In 2017, you launched Artist Originals, an initiative that you’ve called an “in-house streaming label.” How does that work?
We realized the service could be a one-stop shop for an artist. We were also sitting on a lot of data, like artists becoming popular on JioSaavn who weren’t on the labels’ radar. We don’t sign anyone who’s already on a label — we only sign independent artists. JioSaavn shares ownership of the master recordings and the publishing. Traditional record labels are still, and will always be, our biggest partners. At the beginning, there was a little bit of irritation from labels, but when we met with them, we said to think of it as A&R.
One of the Artist Originals tracks — “Bom Diggy” by Zack Knight and Jasmin Walia — became a huge Bollywood hit. Are you essentially creating a synch operation?
You’ll see some job descriptions being posted online for synch.

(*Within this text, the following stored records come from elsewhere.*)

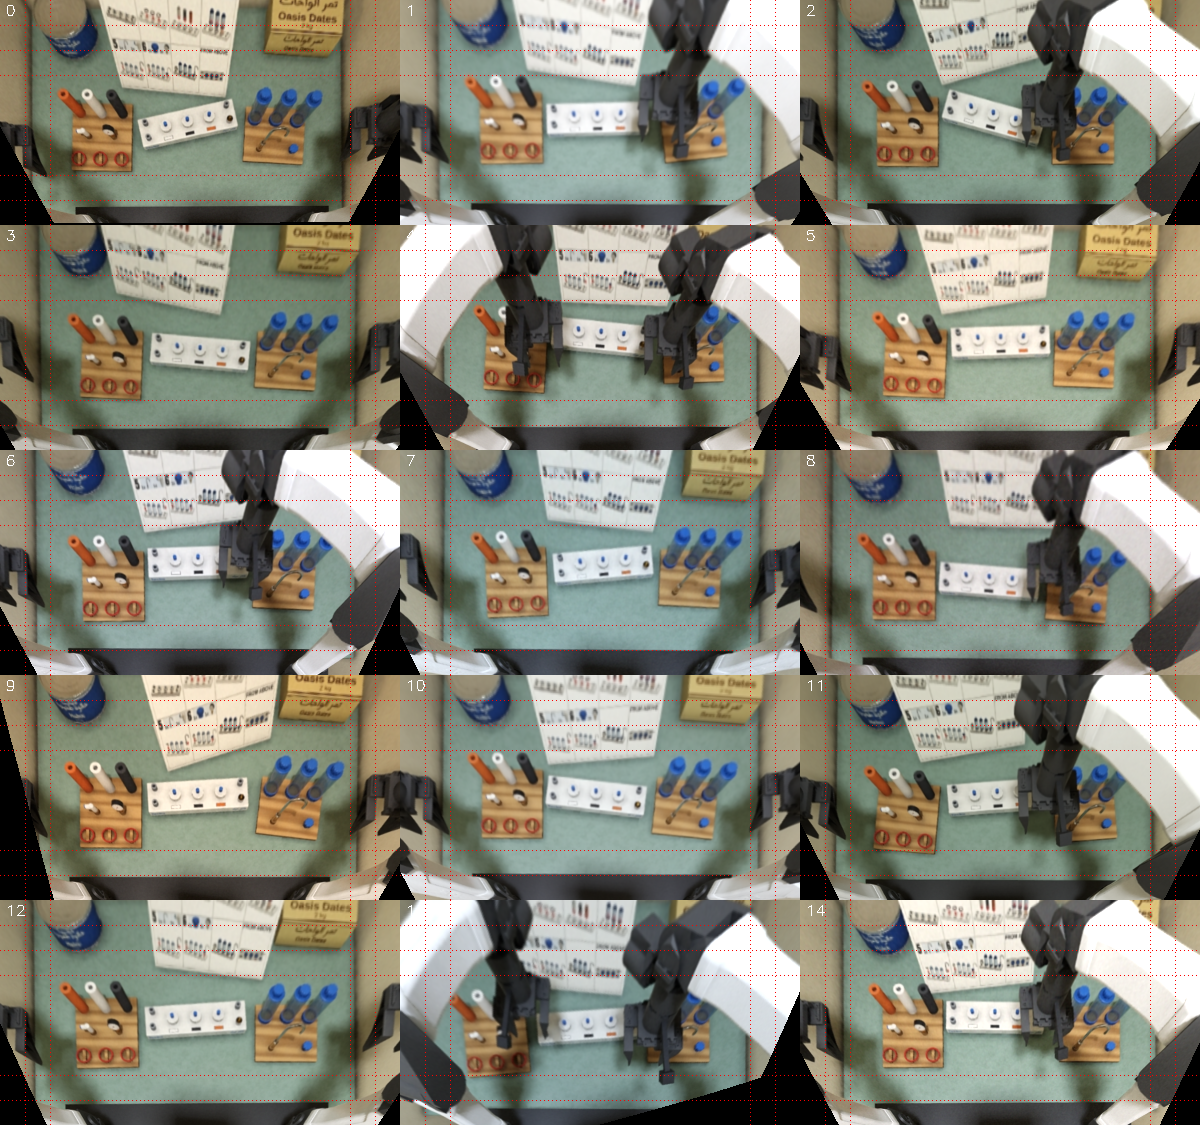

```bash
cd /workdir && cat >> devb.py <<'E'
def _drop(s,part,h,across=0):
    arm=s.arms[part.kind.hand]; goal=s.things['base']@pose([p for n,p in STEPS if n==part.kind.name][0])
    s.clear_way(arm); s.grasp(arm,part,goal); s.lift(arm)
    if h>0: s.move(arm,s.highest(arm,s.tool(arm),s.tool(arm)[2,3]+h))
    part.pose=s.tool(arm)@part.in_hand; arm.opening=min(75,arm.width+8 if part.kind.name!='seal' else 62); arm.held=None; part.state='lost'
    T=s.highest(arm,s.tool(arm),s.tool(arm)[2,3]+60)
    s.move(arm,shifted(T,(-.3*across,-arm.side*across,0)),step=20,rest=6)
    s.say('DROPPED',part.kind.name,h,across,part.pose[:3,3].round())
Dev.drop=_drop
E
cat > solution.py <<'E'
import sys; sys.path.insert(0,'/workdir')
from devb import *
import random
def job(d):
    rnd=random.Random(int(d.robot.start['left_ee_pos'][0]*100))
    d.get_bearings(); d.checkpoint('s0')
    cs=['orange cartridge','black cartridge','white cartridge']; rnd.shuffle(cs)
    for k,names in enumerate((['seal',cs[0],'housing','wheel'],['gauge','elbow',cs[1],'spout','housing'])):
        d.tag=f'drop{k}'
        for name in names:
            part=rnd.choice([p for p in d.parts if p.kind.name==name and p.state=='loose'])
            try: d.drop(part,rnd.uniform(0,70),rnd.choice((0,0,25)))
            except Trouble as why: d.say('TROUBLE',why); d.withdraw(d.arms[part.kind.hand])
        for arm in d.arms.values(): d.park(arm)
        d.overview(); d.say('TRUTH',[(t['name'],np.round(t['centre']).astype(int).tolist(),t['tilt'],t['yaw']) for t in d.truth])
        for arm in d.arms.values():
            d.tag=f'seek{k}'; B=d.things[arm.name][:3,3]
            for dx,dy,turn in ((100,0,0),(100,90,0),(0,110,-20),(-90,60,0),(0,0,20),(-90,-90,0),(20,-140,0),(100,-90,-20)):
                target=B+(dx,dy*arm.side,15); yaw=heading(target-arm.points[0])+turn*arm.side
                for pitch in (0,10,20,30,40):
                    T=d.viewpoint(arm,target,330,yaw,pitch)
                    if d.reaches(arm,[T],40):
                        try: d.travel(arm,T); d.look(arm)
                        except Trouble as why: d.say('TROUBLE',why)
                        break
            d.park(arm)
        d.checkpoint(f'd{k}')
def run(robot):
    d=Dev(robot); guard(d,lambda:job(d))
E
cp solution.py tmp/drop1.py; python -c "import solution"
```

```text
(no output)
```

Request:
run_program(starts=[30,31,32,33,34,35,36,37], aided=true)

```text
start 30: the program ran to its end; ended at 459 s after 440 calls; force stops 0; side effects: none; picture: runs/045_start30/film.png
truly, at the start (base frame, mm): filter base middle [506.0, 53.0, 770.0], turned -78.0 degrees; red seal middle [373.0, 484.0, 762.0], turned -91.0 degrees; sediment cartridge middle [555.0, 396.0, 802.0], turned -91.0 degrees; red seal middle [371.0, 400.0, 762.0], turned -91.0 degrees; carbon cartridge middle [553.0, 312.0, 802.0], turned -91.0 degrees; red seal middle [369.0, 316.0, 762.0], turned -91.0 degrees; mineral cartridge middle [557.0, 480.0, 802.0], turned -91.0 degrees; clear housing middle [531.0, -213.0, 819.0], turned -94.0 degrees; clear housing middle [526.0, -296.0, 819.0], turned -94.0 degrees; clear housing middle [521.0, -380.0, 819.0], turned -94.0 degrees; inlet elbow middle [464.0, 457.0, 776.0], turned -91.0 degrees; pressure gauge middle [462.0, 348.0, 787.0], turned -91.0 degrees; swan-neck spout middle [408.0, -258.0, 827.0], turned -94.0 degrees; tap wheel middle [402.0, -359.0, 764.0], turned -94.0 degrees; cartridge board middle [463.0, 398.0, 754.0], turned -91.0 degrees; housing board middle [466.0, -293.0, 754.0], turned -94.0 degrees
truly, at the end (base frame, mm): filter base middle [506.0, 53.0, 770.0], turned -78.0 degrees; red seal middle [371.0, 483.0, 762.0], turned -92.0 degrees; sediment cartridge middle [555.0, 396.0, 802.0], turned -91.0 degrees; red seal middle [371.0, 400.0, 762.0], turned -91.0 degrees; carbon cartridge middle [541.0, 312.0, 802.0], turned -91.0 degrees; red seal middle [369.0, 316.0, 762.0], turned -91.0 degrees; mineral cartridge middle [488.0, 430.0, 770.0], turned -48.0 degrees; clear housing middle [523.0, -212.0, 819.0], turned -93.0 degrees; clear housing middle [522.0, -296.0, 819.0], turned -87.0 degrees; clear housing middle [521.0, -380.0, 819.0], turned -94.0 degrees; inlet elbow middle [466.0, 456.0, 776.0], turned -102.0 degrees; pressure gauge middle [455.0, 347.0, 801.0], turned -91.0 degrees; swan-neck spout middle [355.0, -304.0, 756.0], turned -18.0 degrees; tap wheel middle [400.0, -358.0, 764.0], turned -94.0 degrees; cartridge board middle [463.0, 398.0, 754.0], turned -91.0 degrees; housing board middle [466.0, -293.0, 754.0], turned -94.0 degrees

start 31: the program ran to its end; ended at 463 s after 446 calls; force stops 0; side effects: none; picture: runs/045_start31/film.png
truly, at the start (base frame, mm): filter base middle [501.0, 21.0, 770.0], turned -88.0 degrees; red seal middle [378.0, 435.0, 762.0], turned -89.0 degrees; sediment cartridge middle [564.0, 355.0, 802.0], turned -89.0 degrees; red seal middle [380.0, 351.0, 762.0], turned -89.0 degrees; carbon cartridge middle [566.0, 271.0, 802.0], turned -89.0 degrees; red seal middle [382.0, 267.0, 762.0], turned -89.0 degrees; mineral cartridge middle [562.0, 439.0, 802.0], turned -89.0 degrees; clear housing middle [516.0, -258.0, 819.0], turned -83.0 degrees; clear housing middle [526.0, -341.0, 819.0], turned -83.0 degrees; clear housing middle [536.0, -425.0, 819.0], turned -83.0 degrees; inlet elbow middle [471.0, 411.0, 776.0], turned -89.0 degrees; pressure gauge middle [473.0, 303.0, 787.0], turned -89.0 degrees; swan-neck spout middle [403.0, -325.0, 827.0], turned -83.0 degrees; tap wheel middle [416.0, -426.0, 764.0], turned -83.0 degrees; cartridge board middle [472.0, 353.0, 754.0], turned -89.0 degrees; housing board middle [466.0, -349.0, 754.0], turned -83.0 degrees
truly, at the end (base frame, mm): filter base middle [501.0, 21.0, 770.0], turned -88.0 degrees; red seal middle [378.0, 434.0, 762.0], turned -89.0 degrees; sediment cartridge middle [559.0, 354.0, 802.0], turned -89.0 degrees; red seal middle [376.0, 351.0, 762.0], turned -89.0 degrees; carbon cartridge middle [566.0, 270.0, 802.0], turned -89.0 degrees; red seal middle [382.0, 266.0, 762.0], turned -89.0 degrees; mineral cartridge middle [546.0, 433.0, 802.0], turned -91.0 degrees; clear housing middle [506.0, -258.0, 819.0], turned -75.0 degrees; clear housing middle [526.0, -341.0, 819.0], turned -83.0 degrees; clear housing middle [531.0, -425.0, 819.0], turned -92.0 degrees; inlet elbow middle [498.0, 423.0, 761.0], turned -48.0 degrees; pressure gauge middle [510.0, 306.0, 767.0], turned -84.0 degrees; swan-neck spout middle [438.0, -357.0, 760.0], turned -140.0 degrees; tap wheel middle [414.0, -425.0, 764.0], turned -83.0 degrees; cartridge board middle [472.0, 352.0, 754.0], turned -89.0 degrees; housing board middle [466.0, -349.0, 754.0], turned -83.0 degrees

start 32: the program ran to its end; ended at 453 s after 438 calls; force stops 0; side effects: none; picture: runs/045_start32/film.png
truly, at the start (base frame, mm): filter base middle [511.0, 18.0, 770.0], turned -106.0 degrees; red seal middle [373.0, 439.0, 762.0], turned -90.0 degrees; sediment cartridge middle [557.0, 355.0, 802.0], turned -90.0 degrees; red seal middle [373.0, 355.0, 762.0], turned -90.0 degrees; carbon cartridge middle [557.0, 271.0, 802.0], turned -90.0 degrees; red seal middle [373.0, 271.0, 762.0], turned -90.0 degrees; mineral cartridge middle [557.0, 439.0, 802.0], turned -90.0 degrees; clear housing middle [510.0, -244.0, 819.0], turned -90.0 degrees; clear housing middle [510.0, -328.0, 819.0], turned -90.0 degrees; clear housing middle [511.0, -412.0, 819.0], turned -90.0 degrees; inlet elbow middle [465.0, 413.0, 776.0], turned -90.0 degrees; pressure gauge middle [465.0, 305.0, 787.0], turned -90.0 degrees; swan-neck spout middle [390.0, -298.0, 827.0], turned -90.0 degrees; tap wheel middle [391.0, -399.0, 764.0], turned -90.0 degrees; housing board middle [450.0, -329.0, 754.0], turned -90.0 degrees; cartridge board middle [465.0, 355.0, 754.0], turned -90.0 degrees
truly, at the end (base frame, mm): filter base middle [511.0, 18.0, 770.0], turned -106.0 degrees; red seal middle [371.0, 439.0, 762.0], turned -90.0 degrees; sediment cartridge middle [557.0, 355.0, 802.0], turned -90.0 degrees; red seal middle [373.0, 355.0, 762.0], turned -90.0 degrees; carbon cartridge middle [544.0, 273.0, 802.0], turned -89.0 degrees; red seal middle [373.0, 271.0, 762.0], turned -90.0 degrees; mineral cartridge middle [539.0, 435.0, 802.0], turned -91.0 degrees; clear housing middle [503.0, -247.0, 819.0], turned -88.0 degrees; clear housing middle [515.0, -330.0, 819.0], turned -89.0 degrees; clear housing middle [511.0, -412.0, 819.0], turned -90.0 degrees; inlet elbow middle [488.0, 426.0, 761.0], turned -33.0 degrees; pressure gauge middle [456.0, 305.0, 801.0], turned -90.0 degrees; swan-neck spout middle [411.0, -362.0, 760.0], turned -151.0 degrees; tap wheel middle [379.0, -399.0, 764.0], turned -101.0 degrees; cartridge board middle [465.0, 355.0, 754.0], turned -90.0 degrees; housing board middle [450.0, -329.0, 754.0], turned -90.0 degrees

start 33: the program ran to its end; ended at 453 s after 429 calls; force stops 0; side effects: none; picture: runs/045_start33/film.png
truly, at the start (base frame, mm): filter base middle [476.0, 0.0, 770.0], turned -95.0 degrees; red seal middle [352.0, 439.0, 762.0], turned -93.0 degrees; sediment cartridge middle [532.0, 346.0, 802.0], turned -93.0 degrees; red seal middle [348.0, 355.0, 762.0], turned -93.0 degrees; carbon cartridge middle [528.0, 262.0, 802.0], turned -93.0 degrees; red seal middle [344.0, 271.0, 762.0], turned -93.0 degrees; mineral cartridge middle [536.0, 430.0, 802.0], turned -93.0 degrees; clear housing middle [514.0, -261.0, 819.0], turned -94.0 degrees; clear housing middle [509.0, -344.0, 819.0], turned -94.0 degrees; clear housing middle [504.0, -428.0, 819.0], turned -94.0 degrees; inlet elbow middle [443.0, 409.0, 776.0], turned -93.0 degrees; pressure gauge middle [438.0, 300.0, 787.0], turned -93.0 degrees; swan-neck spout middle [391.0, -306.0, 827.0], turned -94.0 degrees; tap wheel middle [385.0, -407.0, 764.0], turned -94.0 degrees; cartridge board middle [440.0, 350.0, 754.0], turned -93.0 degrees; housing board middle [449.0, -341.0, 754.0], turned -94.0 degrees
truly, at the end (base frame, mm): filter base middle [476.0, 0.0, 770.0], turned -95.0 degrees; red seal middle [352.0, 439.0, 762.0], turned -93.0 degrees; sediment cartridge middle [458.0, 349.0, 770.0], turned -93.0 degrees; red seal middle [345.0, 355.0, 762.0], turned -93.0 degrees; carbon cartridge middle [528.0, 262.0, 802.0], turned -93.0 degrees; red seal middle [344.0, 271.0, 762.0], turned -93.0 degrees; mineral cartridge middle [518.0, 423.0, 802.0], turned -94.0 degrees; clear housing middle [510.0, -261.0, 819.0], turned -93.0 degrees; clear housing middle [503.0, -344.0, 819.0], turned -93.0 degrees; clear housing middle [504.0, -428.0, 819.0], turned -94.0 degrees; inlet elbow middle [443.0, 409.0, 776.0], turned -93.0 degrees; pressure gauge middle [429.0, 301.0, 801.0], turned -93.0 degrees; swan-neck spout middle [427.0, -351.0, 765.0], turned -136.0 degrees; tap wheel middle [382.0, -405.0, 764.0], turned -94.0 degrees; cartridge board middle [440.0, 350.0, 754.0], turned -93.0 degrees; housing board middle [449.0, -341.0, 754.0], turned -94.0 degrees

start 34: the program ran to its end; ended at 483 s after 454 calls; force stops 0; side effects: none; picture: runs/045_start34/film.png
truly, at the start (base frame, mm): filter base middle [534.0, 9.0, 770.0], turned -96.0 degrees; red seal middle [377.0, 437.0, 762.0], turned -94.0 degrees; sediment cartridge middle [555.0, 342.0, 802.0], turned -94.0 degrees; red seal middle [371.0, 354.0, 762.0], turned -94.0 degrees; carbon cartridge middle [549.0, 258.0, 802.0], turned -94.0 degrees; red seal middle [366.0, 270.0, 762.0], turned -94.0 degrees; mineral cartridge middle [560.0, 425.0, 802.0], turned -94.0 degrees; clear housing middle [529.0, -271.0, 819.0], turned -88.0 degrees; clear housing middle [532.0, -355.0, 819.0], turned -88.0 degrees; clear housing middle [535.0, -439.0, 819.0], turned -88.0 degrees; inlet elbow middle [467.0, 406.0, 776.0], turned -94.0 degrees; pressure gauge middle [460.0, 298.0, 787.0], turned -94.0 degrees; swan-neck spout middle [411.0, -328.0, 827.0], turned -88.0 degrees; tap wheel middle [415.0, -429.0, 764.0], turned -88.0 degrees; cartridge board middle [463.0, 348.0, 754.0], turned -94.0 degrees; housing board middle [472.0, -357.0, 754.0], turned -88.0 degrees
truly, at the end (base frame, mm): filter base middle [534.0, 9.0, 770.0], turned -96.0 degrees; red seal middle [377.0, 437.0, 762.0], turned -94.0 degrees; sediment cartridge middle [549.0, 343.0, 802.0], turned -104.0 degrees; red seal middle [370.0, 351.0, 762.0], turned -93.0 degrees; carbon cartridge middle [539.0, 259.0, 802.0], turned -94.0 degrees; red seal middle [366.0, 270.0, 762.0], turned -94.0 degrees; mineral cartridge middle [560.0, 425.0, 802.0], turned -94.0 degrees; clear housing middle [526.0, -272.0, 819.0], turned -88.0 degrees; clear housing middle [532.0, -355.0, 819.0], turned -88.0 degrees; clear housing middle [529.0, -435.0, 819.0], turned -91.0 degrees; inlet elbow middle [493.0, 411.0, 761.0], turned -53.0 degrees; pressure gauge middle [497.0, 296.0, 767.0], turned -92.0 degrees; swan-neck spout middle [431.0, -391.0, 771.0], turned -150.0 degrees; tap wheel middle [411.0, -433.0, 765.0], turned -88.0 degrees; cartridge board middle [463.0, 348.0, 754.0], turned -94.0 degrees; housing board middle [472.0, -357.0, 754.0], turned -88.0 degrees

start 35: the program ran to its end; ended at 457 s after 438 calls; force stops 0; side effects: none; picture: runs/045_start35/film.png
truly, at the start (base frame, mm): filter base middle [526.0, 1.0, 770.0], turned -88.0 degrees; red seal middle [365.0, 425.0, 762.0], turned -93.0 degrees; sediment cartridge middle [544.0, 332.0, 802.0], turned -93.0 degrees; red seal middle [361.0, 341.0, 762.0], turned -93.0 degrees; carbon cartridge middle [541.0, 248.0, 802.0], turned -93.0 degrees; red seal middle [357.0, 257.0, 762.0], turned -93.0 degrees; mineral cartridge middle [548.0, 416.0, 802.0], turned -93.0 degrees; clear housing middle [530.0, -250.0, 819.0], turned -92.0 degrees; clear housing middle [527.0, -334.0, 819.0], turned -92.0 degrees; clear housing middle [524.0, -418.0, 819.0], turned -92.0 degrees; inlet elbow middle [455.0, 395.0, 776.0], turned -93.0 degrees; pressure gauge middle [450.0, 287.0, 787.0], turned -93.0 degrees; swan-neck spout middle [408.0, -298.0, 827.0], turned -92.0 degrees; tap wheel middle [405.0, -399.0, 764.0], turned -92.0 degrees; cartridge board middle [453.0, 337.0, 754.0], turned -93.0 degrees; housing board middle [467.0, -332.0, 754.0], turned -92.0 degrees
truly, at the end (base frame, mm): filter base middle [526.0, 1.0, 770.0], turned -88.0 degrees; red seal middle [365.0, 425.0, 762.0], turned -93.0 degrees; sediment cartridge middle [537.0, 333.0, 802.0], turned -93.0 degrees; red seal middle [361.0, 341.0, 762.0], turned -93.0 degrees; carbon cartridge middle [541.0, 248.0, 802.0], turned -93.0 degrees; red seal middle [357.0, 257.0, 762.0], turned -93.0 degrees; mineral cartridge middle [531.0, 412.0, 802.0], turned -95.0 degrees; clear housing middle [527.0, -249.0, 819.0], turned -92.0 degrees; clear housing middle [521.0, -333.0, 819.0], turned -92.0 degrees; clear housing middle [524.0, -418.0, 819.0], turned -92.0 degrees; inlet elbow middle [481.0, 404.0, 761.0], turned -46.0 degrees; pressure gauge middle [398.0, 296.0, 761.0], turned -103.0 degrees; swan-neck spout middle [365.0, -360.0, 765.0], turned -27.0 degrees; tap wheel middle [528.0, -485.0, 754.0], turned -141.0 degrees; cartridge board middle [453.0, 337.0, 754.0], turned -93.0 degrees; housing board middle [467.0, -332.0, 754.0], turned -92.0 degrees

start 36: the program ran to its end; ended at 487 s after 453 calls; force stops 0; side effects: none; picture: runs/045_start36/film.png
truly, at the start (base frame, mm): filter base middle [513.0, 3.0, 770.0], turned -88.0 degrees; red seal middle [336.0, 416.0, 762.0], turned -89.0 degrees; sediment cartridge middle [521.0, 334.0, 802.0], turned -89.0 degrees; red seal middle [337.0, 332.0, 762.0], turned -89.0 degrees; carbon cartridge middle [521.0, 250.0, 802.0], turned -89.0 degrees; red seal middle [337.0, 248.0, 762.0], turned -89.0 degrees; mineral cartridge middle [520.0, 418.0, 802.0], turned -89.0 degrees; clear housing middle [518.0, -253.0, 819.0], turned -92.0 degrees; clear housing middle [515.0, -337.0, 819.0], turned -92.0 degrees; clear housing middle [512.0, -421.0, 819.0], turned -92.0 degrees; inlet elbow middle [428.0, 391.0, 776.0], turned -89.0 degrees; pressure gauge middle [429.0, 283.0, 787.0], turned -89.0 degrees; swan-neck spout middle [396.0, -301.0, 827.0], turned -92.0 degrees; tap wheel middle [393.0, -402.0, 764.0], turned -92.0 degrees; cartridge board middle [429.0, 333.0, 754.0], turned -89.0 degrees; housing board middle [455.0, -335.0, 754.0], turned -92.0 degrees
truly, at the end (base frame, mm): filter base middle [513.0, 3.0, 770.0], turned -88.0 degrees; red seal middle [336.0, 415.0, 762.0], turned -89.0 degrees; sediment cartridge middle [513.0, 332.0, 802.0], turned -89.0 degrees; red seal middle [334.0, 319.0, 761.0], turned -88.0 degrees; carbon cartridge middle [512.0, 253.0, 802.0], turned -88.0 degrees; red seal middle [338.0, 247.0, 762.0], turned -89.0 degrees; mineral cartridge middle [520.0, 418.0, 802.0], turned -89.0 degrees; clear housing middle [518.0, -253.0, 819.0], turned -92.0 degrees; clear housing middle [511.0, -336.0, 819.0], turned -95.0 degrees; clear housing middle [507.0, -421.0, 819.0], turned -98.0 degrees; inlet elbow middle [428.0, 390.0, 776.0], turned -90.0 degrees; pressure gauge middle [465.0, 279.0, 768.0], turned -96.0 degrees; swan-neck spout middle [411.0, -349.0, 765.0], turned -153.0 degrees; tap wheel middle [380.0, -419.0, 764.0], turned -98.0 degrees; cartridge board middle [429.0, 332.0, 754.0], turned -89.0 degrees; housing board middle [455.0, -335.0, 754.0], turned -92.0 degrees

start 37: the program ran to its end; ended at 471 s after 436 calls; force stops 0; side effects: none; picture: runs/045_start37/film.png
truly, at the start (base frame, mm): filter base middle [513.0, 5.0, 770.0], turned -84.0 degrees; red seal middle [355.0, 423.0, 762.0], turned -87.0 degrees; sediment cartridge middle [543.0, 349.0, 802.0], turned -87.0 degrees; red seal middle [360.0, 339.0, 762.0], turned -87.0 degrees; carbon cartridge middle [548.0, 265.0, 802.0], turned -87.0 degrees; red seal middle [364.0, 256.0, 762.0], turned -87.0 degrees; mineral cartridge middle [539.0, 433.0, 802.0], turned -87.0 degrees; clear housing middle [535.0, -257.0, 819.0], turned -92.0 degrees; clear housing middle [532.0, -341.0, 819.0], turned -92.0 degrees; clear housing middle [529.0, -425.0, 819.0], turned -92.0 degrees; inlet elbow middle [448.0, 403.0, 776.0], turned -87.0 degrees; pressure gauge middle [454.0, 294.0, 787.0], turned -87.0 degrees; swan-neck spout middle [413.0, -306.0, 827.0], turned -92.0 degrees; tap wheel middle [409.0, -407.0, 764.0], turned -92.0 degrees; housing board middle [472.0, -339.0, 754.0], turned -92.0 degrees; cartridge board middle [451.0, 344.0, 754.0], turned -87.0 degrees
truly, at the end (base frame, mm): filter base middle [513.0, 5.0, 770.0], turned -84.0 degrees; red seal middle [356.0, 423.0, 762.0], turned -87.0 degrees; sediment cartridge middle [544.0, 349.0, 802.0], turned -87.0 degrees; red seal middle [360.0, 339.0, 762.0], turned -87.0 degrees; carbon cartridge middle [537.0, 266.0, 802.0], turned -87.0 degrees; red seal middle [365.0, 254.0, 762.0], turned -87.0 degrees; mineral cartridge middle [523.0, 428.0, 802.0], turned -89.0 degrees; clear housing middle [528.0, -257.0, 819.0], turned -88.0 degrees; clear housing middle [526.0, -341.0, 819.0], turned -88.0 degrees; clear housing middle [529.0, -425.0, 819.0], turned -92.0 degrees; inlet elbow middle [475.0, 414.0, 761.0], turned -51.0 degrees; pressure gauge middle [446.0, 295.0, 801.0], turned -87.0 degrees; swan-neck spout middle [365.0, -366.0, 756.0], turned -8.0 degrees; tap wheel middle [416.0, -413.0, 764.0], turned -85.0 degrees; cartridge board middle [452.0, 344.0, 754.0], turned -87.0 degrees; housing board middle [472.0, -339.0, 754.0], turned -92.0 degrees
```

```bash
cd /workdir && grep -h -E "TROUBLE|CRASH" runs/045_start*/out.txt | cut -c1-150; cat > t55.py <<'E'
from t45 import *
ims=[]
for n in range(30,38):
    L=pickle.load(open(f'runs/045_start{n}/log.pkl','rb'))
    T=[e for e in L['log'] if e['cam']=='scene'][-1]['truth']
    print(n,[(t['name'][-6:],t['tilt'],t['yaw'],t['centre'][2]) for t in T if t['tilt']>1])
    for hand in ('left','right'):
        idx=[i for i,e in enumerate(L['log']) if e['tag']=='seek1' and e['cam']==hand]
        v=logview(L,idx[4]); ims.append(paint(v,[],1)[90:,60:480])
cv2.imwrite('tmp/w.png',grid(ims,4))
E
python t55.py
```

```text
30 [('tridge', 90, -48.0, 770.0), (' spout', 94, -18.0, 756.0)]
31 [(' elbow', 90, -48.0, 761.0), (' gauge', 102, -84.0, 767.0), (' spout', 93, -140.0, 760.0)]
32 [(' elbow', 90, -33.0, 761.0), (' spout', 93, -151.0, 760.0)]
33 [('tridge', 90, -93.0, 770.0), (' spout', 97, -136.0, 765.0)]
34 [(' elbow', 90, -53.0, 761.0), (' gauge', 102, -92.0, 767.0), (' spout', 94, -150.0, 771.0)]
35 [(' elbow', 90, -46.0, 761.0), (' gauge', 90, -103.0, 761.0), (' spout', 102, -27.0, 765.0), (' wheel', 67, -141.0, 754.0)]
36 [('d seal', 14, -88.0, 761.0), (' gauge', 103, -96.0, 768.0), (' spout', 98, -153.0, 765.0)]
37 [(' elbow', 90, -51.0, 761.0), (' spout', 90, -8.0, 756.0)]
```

We have film producers calling us, and we just got an inquiry from one of the big, over-the-top television players for a movie [because] they needed some music recommendations. A lot of the stuff that comes to us — we’re the first to hear it. Other labels passed on “Bom Diggy” before it came to us.
Last August, the Indian Music Industry trade organization said the total number of monthly active listeners for the country’s streaming services is 250 million. But three services claim to have over 100 million monthly users each. Does that mean there’s a need for a third-party validation system?
That would be a great thing for the country. There are all these different platforms available and proxy data you can pull from different telcos, but if there were a group that became the validating source, that couldn’t be influenced, it could be really powerful. You’d save a lot of money that’s now wasted on marketing and could be allocated toward innovating on product. But it’s not just about the number of users — it’s how engaged they are and how much data they’re using. Those things don’t lie.